Donner un nom à une rue relève d’une fonction pratique, à plus d’un titre. Il permet ainsi de :
  • se situer, se repérer, s’orienter dans l’espace,
  • d’avoir une adresse où nous joindre.
L’adresse est un élément important de notre quotidien : réception de courrier, justification de domicile, constitution de dossiers administratifs…

De nombreux critères comme celui de la longueur, de la largeur, ...entrent en ligne de compte dans leur appellation : rue, avenue, boulevard, etc…

Les noms de rues en France datent du Moyen Age.
Les rues des villes médiévales se regroupaient autour du château ou de l’église. Elles étaient étroites, obscures, encombrées.
Les toits s’avançaient sur les chaussées. Les animaux de basse-cour, de boucherie les encombraient tout comme les charrois, les cavaliers…
Les immondices s’accumulaient, les rats s’en donnaient à cœur joie. Les rues étaient propices aux deux fléaux majeurs de la vie de la ville d’alors : les incendies et les épidémies.
Elles étaient déjà dangereuses, on pouvait être estropié pour avoir heurté une roue de carrosse ou de chariot, ou avoir été frappé par le sabot d’un cheval...
Les boutiques étaient dans la rue, la marchandise sur des tréteaux devant les portes de magasins qui n’étaient que dépôts dans lesquels le client ne pénétrait pas. Le soir, la marchandise étaient rentrée.
Chaque rue se spécialisait : la rue des drapiers, des forgerons, des bouchers…

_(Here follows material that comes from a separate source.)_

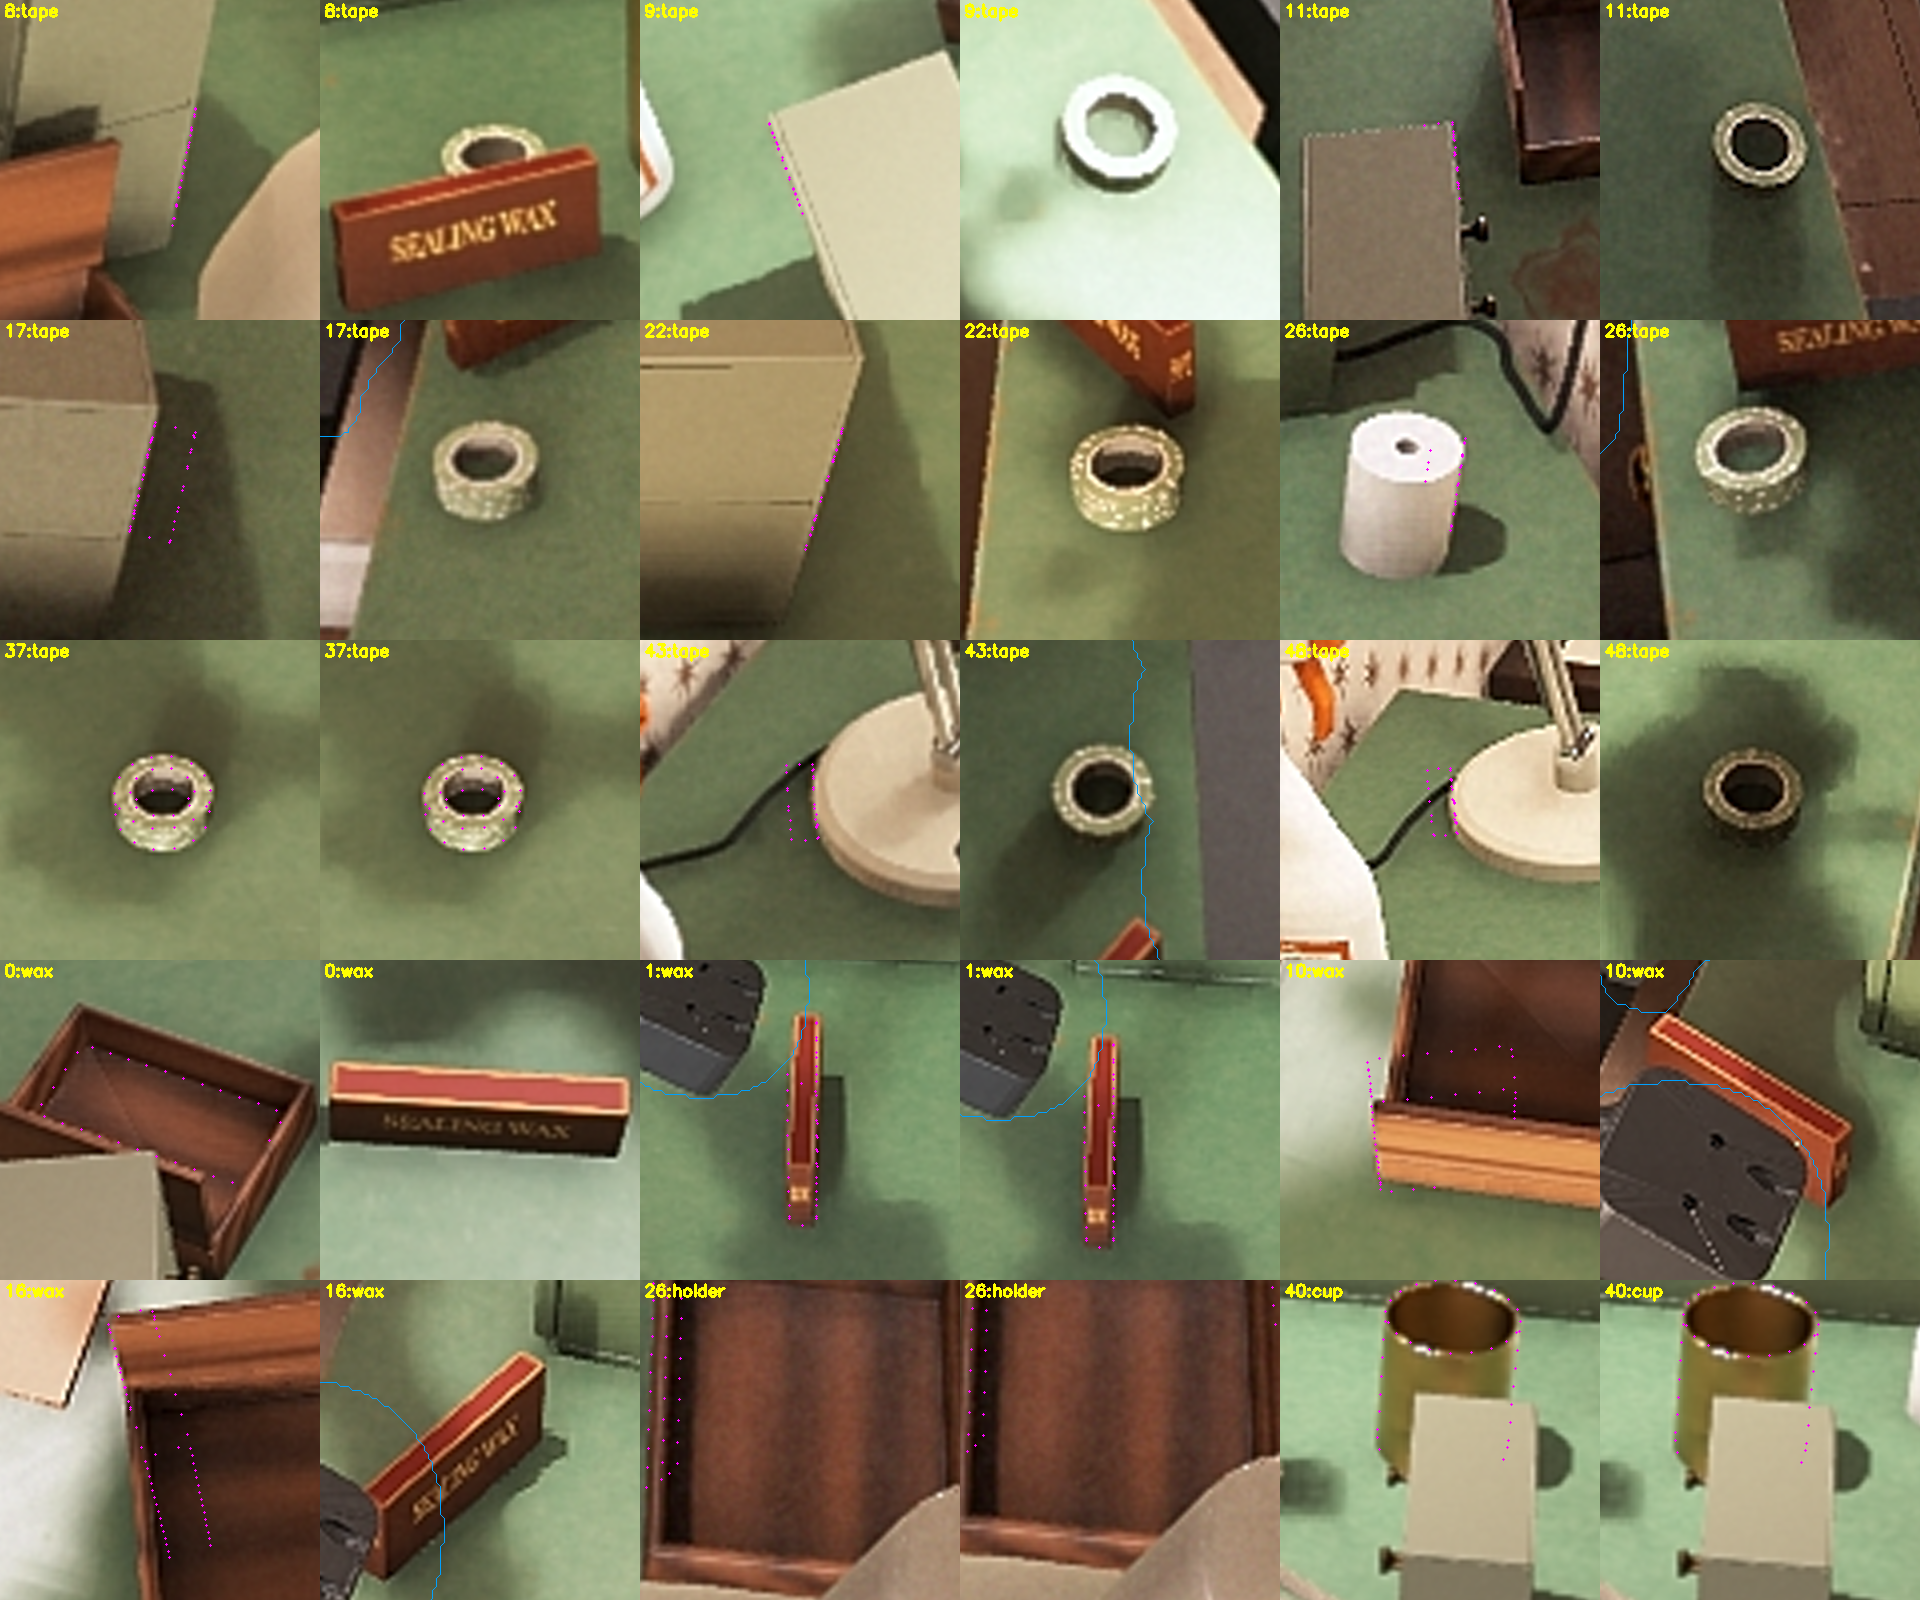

Les rues ont muté progressivement au fil des siècles, accompagnant l’évolution de la population, le style de vie, le progrès, les régimes politiques.
Elles ont été alignées, élargies, assainies, nettoyées, éclairées, sécurisées, dénommées, numérotées…

Paris, vers 1900, compte encore plus de quatre-vingt mille chevaux en activité, pour tirer les diligences, les fiacres et les camions, sans parler des chevaux de promenade des jardins et de la cavalerie militaire encore très présente.
Mais l’apparition, puis le développement successif, du tramway, puis de la traction à vapeur, enfin de l’automobile et du camion transforment radicalement l’usage de la rue.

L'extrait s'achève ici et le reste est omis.